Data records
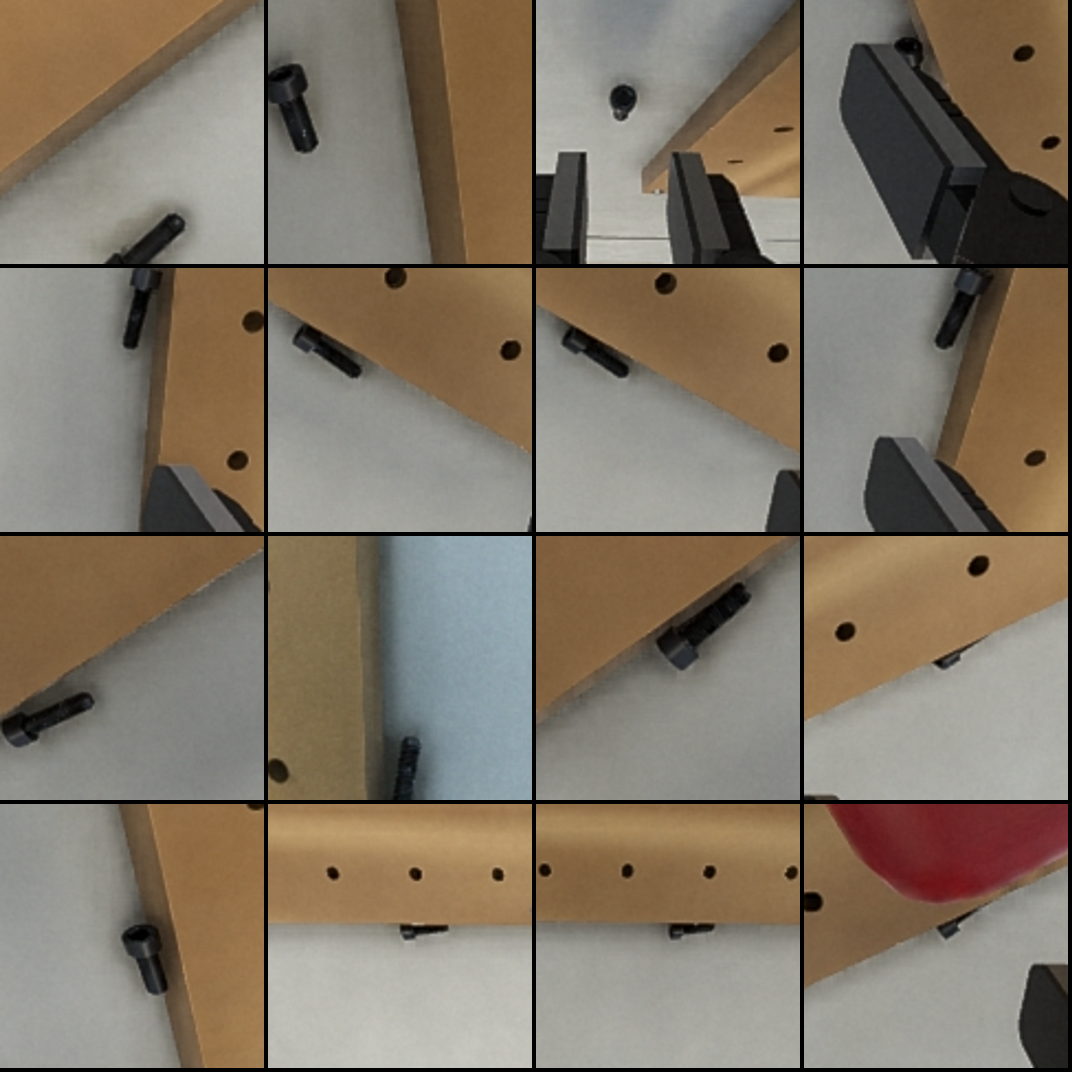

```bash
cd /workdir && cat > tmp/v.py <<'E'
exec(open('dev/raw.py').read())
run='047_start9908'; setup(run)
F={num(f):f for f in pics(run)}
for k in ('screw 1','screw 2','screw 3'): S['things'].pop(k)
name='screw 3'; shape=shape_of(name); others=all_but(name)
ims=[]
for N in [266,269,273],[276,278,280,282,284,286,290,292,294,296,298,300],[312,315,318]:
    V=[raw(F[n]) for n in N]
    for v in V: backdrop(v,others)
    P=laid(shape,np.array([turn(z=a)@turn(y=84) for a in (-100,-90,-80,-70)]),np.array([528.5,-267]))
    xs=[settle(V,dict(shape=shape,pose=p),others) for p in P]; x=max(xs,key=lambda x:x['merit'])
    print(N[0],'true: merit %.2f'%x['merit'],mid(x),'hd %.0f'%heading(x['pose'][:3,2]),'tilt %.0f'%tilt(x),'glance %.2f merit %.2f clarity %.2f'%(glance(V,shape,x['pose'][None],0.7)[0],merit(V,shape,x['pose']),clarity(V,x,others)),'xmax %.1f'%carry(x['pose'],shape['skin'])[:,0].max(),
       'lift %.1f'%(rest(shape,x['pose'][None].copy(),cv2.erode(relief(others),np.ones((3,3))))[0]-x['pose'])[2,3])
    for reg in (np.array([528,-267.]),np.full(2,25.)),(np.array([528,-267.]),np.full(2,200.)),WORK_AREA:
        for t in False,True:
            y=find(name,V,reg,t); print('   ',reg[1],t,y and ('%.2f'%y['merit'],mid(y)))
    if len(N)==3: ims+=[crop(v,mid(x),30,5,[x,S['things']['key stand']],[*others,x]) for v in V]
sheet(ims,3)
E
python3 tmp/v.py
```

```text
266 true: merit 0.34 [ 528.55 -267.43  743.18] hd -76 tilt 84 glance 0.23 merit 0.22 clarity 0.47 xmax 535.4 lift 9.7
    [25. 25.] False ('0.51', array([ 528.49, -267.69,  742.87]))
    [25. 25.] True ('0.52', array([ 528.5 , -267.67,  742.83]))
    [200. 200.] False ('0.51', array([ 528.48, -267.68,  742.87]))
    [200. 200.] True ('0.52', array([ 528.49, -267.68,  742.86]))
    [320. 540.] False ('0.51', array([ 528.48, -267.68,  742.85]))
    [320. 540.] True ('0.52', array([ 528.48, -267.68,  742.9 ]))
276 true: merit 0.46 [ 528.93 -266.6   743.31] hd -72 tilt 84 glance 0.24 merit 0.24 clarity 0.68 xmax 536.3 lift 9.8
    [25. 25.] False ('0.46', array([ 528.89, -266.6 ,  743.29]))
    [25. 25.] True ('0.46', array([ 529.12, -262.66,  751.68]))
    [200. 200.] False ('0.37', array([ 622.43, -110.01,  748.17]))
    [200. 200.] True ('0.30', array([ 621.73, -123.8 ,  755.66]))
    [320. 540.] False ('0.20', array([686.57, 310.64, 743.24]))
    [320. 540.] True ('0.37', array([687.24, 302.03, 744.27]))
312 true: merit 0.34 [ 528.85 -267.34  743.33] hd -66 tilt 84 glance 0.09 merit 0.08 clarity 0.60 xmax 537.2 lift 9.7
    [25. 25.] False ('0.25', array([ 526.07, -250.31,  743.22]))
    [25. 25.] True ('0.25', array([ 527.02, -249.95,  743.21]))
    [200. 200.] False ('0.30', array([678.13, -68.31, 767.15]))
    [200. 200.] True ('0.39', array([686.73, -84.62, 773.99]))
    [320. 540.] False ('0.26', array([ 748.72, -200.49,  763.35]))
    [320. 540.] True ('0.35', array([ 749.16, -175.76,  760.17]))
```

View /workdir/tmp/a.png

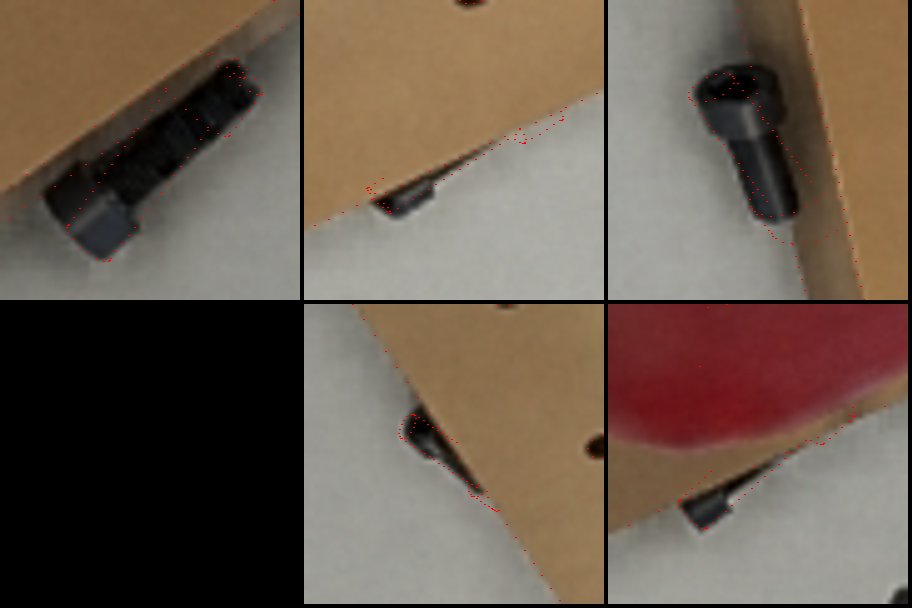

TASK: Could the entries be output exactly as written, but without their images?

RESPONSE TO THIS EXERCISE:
```bash
cd /workdir && cat > tmp/v.py <<'E'
exec(open('dev/raw.py').read())
run='047_start9908'; setup(run)
F={num(f):f for f in pics(run)}
for k in ('screw 1','screw 2','screw 3'): S['things'].pop(k)
name='screw 3'; shape=shape_of(name); others=all_but(name)
ims=[]
for N in [266,269,273],[276,278,280,282,284,286,290,292,294,296,298,300],[312,315,318]:
    V=[raw(F[n]) for n in N]
    for v in V: backdrop(v,others)
    P=laid(shape,np.array([turn(z=a)@turn(y=84) for a in (-100,-90,-80,-70)]),np.array([528.5,-267]))
    xs=[settle(V,dict(shape=shape,pose=p),others) for p in P]; x=max(xs,key=lambda x:x['merit'])
    print(N[0],'true: merit %.2f'%x['merit'],mid(x),'hd %.0f'%heading(x['pose'][:3,2]),'tilt %.0f'%tilt(x),'glance %.2f merit %.2f clarity %.2f'%(glance(V,shape,x['pose'][None],0.7)[0],merit(V,shape,x['pose']),clarity(V,x,others)),'xmax %.1f'%carry(x['pose'],shape['skin'])[:,0].max(),
       'lift %.1f'%(rest(shape,x['pose'][None].copy(),cv2.erode(relief(others),np.ones((3,3))))[0]-x['pose'])[2,3])
    for reg in (np.array([528,-267.]),np.full(2,25.)),(np.array([528,-267.]),np.full(2,200.)),WORK_AREA:
        for t in False,True:
            y=find(name,V,reg,t); print('   ',reg[1],t,y and ('%.2f'%y['merit'],mid(y)))
    if len(N)==3: ims+=[crop(v,mid(x),30,5,[x,S['things']['key stand']],[*others,x]) for v in V]
sheet(ims,3)
E
python3 tmp/v.py
```

```text
266 true: merit 0.34 [ 528.55 -267.43  743.18] hd -76 tilt 84 glance 0.23 merit 0.22 clarity 0.47 xmax 535.4 lift 9.7
    [25. 25.] False ('0.51', array([ 528.49, -267.69,  742.87]))
    [25. 25.] True ('0.52', array([ 528.5 , -267.67,  742.83]))
    [200. 200.] False ('0.51', array([ 528.48, -267.68,  742.87]))
    [200. 200.] True ('0.52', array([ 528.49, -267.68,  742.86]))
    [320. 540.] False ('0.51', array([ 528.48, -267.68,  742.85]))
    [320. 540.] True ('0.52', array([ 528.48, -267.68,  742.9 ]))
276 true: merit 0.46 [ 528.93 -266.6   743.31] hd -72 tilt 84 glance 0.24 merit 0.24 clarity 0.68 xmax 536.3 lift 9.8
    [25. 25.] False ('0.46', array([ 528.89, -266.6 ,  743.29]))
    [25. 25.] True ('0.46', array([ 529.12, -262.66,  751.68]))
    [200. 200.] False ('0.37', array([ 622.43, -110.01,  748.17]))
    [200. 200.] True ('0.30', array([ 621.73, -123.8 ,  755.66]))
    [320. 540.] False ('0.20', array([686.57, 310.64, 743.24]))
    [320. 540.] True ('0.37', array([687.24, 302.03, 744.27]))
312 true: merit 0.34 [ 528.85 -267.34  743.33] hd -66 tilt 84 glance 0.09 merit 0.08 clarity 0.60 xmax 537.2 lift 9.7
    [25. 25.] False ('0.25', array([ 526.07, -250.31,  743.22]))
    [25. 25.] True ('0.25', array([ 527.02, -249.95,  743.21]))
    [200. 200.] False ('0.30', array([678.13, -68.31, 767.15]))
    [200. 200.] True ('0.39', array([686.73, -84.62, 773.99]))
    [320. 540.] False ('0.26', array([ 748.72, -200.49,  763.35]))
    [320. 540.] True ('0.35', array([ 749.16, -175.76,  760.17]))
```

View /workdir/tmp/a.png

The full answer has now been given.